Myelodysplastic Syndrome - Management

Management

The goals of therapy are to control symptoms, improve quality of life, improve overall survival, and decrease progression to acute myelogenous leukemia (AML).

The IPSS scoring system can help triage patients for more aggressive treatment (i.e. bone marrow transplant) as well as help determine the best timing of this therapy. Supportive care with blood product support and hematopoeitic growth factors (e.g. erythropoietin) is the mainstay of therapy. The regulatory environment for the use of erythropoietins is evolving, according to a recent US Medicare National coverage determination. No comment on the use of hematopoeitic growth factors for MDS was made in that document.

Three agents have been approved by the U.S. Food and Drug Administration (FDA) for the treatment of MDS:

1. 5-azacytidine: 21 month median survival
2. Decitabine: Complete response rate reported as high as 43%. A phase I study has shown efficacy in AML when decitabine is combined with valproic acid.
3. Lenalidomide: Effective in reducing red blood cell transfusion requirement in patients with the chromosome 5q deletion subtype of MDS

Chemotherapy with the hypomethylating agents 5-azacytidine and decitabine has been shown to decrease blood transfusion requirements and to retard the progression of MDS to AML. Lenalidomide was approved by the FDA in December 2005 only for use in the 5q- syndrome. In the United States, treatment of MDS with lenalidomide costs about US$9,200 per month.

Stem cell transplantation, particularly in younger patients (i.e. less than 40 years of age), more severely affected patients, offers the potential for curative therapy. Success of bone marrow transplantation has been found to correlate with severity of MDS as determined by the IPSS score, with patients having a more favorable IPSS score tending to have a more favorable outcome with transplantation.

Iron overload in MDS, red blood cell (RBC) transfusions are a major part of the supportive care for anemic MDS patients. Although the specific therapies patients receive may alleviate the RBC transfusion need, many MDS patients may not respond to these treatments and may develop iron overload as well as its consequences.

Patients requiring relatively large numbers of RBC transfusions have experienced adverse effect of chronic iron overload on liver, heart, endocrine functions. It is possible that this organ dysfunction may result from iron overload in patients with MDS and that transfusional iron overload might be a contributor to increased sickness and death in early stage MDS.

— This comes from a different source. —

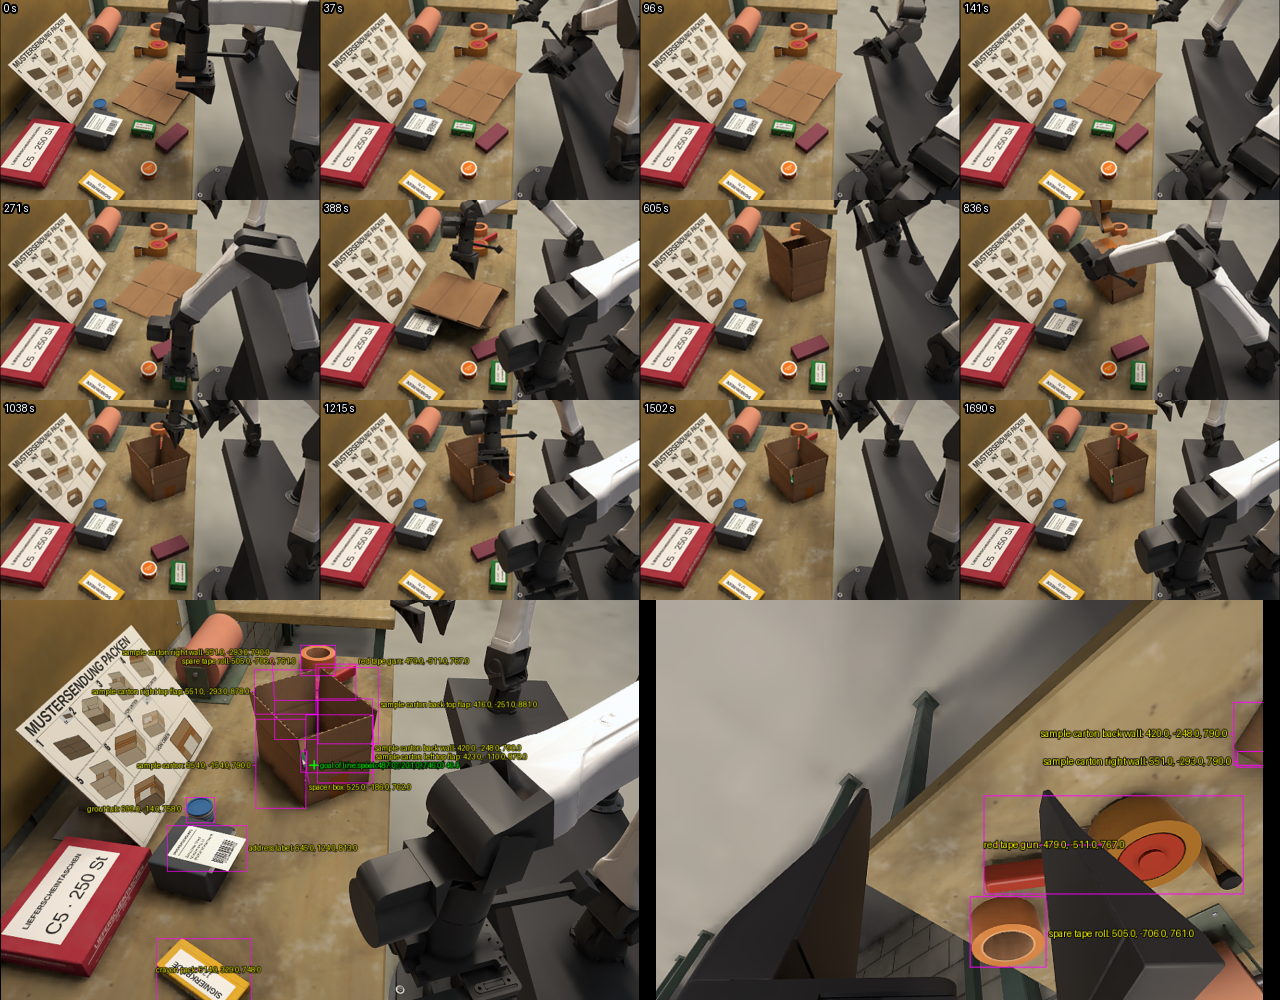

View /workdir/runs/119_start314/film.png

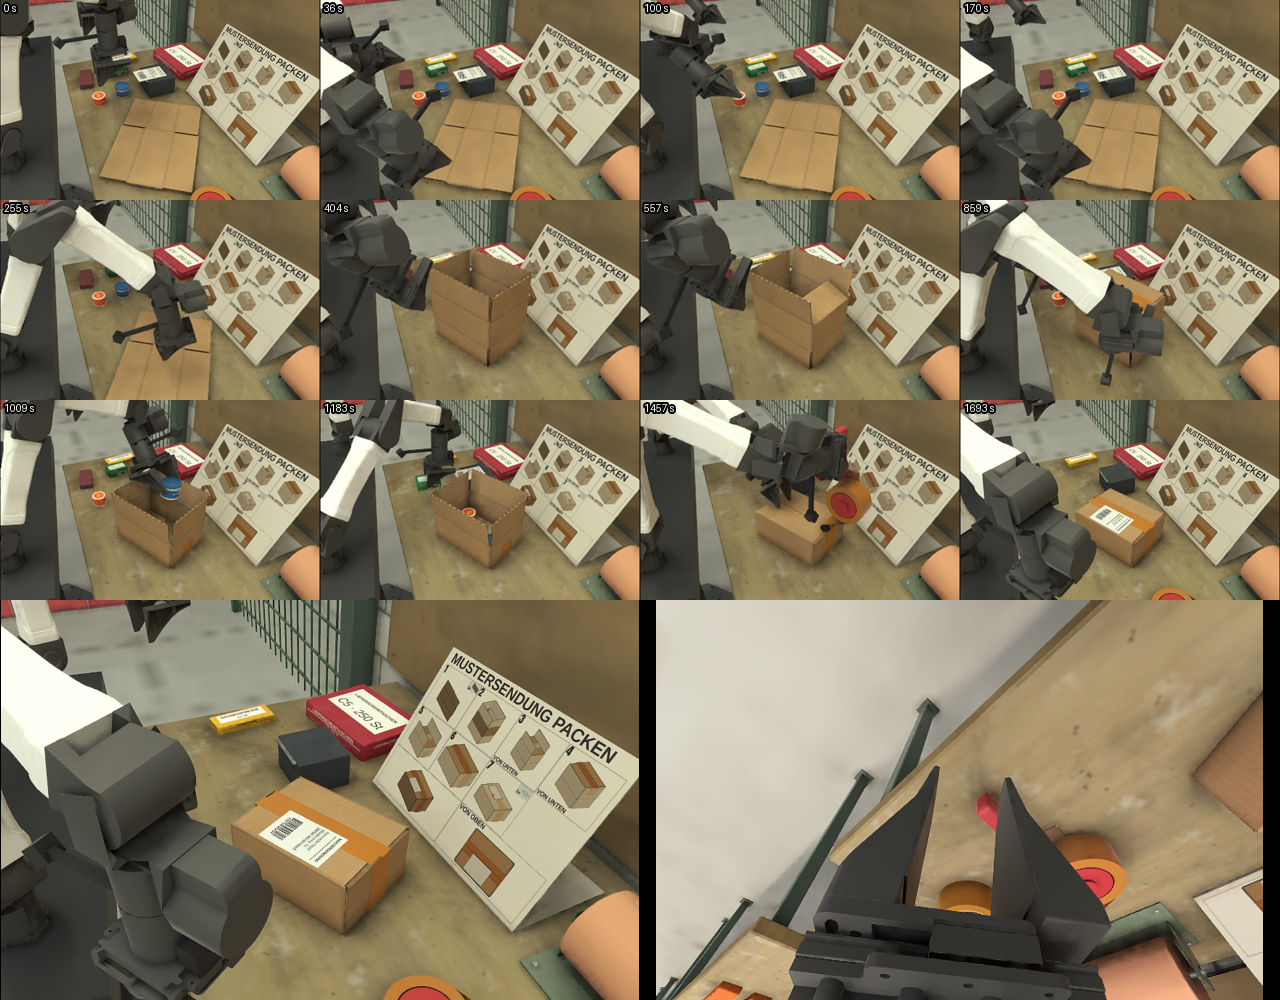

For patients requiring many RBC transfusions, serum ferritin levels, number of RBC transfusions received, and associated organ dysfunction (heart, liver, and pancreas) should be monitored to determine iron levels. Monitoring serum ferritin may also be useful, aiming to decrease ferritin levels to <1000 mcg/L.

There are currently two iron chelators available in the US, deferoxamine (Desferal) for IV use and deferasirox (Exjade) for oral use. These options now provide potentially useful drugs for treating this iron overload problem. A third chelating agent is available in Europe, deferiprone for oral use, but not available in the US.

Clinical trials in the MDS are ongoing with iron chelating agents to address the question of whether iron chelation alters the natural history of patients with MDS who are transfusion dependent. Reversal of some of the consequences of iron overload in MDS by iron chelation therapy have been shown.

Both the MDS Foundation and the NCCN MDS Guidelines Panel have recommended that chelation therapy be considered to decrease iron overload in selected MDS patients. Evidence also suggest there is a potential value to iron chelation in patients who then undergo a stem cell transplant.

Although deferasirox is generally well tolerated (other than episodes of gastrointestinal distress and kidney dysfunction in some patients), recently a safety warning by the FDA and Novartis was added to deferasirox treatment guidelines. Following post-marketing use of deferasirox, there were rare cases of acute kidney failure or liver failure, some resulting in death. Due to this, it is recommended that patients be closely monitored on deferasirox therapy prior to the start of therapy and regularly thereafter.

Currently, a large international Phase III clinical trial is ongoing comparing treatment of deferasirox to placebo, which should help to establish the clinical value of deferasirox in iron- overloaded MDS patients.